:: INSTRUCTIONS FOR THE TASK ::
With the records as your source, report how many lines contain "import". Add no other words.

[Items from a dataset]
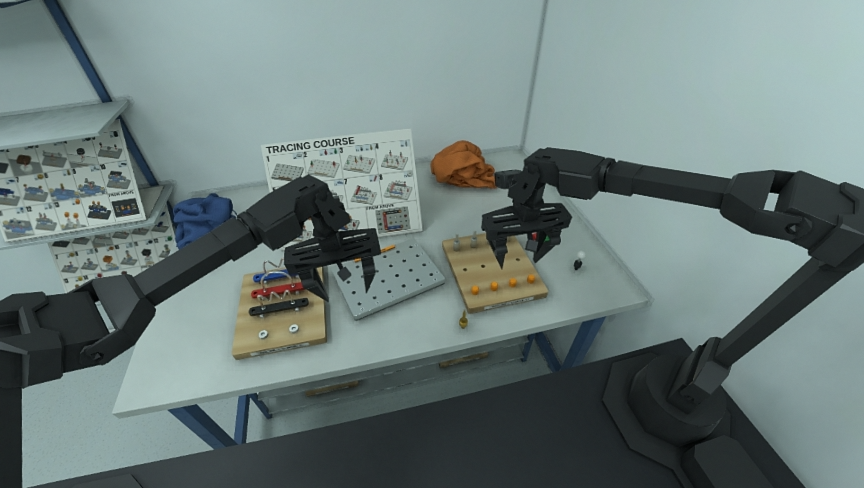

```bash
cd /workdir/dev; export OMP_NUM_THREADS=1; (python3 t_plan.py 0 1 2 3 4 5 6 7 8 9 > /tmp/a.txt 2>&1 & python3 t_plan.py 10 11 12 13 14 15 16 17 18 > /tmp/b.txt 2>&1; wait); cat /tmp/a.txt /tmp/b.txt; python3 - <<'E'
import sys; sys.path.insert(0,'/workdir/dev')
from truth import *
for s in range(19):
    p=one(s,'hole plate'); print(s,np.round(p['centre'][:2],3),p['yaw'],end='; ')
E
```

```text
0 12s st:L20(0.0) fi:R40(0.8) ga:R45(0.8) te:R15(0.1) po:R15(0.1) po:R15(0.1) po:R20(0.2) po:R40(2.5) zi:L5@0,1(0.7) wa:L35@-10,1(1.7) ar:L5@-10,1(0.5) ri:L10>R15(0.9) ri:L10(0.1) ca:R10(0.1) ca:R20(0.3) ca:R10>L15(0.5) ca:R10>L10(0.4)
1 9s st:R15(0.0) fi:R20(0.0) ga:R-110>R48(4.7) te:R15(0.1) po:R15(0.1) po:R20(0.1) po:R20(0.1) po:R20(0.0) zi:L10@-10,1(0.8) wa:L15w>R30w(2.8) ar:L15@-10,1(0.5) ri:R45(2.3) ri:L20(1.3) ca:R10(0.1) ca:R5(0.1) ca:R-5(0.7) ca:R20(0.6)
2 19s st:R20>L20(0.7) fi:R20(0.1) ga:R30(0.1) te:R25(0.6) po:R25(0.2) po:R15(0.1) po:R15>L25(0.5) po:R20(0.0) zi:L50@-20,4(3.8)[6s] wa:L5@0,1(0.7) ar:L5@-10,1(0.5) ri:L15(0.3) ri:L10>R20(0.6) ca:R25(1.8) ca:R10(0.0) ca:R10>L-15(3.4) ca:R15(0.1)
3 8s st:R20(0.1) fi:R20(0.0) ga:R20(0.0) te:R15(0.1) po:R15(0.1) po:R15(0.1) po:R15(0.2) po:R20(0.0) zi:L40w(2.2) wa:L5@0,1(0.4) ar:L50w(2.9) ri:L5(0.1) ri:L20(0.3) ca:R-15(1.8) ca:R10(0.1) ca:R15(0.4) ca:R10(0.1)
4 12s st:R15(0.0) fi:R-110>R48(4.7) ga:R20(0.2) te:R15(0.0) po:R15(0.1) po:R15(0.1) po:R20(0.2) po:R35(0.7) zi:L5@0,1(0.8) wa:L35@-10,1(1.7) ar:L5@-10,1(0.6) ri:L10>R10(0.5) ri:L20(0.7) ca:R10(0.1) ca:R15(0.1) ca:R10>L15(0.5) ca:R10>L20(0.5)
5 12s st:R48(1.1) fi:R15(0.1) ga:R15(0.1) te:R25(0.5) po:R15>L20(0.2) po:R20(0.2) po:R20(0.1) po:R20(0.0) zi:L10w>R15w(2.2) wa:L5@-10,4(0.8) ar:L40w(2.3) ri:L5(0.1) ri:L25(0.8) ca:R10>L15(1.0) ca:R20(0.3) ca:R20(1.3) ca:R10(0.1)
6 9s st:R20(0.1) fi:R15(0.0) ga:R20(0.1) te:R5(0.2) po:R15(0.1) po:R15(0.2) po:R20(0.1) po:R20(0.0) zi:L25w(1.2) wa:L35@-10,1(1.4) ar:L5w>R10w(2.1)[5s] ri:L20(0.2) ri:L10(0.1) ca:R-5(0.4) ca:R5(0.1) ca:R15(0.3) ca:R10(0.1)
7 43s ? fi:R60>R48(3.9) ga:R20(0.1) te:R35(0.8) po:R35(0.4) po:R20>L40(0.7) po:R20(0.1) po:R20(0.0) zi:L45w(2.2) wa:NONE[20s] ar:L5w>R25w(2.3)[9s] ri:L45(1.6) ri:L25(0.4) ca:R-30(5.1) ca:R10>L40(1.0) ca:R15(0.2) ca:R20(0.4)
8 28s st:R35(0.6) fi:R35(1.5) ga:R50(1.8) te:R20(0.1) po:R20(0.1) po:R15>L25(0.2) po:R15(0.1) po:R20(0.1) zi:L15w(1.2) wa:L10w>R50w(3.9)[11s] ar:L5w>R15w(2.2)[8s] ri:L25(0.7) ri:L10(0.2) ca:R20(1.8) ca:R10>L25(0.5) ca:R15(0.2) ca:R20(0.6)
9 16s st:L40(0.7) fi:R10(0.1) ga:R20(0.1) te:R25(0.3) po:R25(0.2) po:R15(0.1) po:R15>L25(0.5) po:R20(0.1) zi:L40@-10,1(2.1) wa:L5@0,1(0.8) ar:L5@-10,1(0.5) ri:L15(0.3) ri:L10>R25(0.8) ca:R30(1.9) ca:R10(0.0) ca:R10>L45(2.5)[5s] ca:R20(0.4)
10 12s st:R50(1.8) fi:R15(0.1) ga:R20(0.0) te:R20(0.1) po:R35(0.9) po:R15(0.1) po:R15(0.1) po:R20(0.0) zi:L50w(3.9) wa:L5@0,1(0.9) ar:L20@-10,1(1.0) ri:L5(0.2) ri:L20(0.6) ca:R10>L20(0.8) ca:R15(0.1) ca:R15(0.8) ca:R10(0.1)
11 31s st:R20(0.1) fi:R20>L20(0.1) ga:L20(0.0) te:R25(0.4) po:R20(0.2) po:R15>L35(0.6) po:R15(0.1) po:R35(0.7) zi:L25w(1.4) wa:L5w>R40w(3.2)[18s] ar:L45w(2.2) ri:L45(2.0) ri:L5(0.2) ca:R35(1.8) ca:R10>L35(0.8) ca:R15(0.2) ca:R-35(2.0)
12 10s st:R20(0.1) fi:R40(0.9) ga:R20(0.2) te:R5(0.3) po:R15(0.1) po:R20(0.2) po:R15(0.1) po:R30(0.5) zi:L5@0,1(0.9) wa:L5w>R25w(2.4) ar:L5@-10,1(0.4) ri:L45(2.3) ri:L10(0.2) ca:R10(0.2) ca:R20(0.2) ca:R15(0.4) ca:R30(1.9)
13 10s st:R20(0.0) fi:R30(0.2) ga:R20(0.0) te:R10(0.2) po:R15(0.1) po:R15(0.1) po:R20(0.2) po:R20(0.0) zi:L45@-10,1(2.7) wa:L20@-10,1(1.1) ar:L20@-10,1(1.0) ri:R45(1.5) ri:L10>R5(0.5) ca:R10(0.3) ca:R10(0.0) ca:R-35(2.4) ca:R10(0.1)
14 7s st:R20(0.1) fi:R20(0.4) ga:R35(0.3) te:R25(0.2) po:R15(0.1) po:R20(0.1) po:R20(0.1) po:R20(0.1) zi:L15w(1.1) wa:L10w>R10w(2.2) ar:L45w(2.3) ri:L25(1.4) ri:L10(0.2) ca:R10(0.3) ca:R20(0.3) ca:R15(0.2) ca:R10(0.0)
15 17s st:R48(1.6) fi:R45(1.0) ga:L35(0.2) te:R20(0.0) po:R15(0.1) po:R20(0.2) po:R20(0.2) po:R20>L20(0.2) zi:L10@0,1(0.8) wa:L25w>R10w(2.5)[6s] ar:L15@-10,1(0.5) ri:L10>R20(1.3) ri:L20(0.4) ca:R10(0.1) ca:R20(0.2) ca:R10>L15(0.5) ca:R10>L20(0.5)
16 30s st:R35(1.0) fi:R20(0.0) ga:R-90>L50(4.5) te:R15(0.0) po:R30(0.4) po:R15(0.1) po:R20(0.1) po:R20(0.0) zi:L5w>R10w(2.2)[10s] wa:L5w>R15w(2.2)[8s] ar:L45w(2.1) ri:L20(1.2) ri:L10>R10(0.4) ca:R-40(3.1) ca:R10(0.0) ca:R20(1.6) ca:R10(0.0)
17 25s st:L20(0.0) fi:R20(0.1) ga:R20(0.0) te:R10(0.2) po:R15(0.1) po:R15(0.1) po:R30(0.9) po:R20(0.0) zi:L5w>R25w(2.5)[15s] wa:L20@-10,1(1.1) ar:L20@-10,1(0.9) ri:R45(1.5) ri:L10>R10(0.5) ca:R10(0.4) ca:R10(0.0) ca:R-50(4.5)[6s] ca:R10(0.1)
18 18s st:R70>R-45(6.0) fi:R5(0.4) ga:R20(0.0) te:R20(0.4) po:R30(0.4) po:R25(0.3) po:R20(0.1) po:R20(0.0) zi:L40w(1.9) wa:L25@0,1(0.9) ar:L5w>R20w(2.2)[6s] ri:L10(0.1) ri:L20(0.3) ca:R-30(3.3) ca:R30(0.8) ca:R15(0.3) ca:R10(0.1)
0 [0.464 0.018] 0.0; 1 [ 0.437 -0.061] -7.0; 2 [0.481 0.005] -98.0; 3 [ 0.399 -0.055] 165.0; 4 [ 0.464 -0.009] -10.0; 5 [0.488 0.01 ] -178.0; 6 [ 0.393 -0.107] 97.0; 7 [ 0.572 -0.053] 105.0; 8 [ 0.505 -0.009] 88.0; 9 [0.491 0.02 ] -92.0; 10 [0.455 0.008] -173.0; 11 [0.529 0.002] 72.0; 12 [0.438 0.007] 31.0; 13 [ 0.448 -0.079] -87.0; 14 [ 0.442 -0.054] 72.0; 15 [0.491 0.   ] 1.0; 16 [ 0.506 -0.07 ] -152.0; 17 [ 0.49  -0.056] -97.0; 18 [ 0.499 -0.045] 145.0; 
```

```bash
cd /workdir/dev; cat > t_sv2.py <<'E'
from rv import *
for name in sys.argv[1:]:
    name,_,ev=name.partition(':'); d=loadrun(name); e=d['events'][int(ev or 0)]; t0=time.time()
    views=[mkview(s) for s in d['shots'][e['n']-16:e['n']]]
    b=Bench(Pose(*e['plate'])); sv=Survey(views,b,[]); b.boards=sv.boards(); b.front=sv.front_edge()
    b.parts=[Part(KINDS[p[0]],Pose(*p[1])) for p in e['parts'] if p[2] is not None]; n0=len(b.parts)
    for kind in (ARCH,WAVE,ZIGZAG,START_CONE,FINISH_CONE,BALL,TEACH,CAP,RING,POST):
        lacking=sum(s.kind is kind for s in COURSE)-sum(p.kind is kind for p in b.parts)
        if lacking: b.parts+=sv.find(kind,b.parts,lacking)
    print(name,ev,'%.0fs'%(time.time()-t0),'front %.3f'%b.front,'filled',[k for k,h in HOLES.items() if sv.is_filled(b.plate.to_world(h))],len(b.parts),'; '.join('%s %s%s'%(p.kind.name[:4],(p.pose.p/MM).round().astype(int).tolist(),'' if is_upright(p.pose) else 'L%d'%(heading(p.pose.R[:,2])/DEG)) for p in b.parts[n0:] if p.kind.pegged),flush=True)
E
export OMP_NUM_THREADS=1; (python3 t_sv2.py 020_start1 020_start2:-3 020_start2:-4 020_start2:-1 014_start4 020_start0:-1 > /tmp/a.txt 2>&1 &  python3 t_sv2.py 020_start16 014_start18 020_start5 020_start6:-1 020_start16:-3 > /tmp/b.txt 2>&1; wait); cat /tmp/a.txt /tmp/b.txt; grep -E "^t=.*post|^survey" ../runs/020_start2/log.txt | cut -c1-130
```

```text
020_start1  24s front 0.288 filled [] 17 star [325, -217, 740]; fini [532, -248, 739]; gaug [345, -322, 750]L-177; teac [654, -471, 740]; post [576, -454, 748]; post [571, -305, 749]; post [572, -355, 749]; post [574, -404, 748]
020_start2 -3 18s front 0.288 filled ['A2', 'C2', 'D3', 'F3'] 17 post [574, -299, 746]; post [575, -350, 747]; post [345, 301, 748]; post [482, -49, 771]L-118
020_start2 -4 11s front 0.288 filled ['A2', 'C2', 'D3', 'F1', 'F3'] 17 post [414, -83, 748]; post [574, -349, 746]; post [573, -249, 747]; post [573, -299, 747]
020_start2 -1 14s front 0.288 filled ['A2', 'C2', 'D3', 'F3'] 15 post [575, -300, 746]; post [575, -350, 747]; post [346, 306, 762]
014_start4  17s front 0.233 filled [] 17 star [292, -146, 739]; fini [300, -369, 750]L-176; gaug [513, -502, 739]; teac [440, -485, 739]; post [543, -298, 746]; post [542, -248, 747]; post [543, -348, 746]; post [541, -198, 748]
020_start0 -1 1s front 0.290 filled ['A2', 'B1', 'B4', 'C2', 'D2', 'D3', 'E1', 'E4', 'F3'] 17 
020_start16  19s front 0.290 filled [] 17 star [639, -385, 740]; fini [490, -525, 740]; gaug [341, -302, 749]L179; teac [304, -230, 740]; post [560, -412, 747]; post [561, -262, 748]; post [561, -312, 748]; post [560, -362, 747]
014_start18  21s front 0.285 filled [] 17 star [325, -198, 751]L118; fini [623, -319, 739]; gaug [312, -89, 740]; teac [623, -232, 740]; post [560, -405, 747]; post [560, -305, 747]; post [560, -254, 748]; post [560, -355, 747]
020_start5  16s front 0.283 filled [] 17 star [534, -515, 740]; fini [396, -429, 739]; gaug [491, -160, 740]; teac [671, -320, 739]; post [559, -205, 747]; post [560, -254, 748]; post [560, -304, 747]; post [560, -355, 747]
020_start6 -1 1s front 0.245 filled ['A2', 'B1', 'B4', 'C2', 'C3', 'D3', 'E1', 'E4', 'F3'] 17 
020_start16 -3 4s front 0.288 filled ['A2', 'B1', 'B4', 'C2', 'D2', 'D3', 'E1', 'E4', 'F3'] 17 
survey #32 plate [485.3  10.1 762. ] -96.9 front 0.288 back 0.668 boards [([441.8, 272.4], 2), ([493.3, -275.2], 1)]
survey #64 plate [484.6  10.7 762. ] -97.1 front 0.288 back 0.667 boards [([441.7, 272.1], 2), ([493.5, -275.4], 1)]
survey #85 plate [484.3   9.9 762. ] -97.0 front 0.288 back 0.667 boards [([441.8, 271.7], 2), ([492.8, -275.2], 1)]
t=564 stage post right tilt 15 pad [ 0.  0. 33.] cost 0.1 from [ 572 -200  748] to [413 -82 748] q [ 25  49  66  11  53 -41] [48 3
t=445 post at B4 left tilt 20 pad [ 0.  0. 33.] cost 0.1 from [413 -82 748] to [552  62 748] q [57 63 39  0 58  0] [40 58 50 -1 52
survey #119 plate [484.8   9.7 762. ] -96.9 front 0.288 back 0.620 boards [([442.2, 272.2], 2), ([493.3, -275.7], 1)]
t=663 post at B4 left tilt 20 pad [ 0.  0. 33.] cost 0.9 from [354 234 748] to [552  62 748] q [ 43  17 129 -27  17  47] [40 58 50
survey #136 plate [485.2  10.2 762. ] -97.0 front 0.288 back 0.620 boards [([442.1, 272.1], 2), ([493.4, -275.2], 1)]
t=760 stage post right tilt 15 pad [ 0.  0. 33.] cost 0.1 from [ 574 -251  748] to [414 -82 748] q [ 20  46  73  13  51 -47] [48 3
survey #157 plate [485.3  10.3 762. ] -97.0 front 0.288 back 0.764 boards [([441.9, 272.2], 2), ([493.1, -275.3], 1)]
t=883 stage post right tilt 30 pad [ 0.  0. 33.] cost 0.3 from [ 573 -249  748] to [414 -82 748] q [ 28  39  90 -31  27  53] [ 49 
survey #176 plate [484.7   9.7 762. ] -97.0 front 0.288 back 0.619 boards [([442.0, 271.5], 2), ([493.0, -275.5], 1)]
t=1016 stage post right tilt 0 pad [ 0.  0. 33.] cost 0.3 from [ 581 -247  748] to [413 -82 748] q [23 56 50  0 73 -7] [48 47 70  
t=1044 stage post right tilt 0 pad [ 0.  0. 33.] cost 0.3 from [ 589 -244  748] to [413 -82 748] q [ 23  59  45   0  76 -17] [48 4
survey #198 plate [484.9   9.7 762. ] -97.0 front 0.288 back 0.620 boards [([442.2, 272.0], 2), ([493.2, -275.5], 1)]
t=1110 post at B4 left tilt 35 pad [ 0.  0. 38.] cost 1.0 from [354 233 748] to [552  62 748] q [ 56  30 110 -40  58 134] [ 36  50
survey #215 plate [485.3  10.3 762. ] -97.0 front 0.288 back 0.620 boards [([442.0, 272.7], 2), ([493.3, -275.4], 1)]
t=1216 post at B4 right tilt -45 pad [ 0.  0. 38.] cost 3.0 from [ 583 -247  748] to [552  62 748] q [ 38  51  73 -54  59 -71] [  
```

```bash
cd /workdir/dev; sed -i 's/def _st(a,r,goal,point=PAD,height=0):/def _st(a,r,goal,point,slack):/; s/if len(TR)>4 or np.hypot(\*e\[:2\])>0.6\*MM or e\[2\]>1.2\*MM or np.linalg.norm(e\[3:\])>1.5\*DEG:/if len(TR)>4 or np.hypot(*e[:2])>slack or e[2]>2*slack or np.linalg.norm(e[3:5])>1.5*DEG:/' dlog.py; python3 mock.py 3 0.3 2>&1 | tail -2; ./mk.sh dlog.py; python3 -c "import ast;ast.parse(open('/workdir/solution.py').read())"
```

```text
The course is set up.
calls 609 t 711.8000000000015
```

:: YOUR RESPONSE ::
4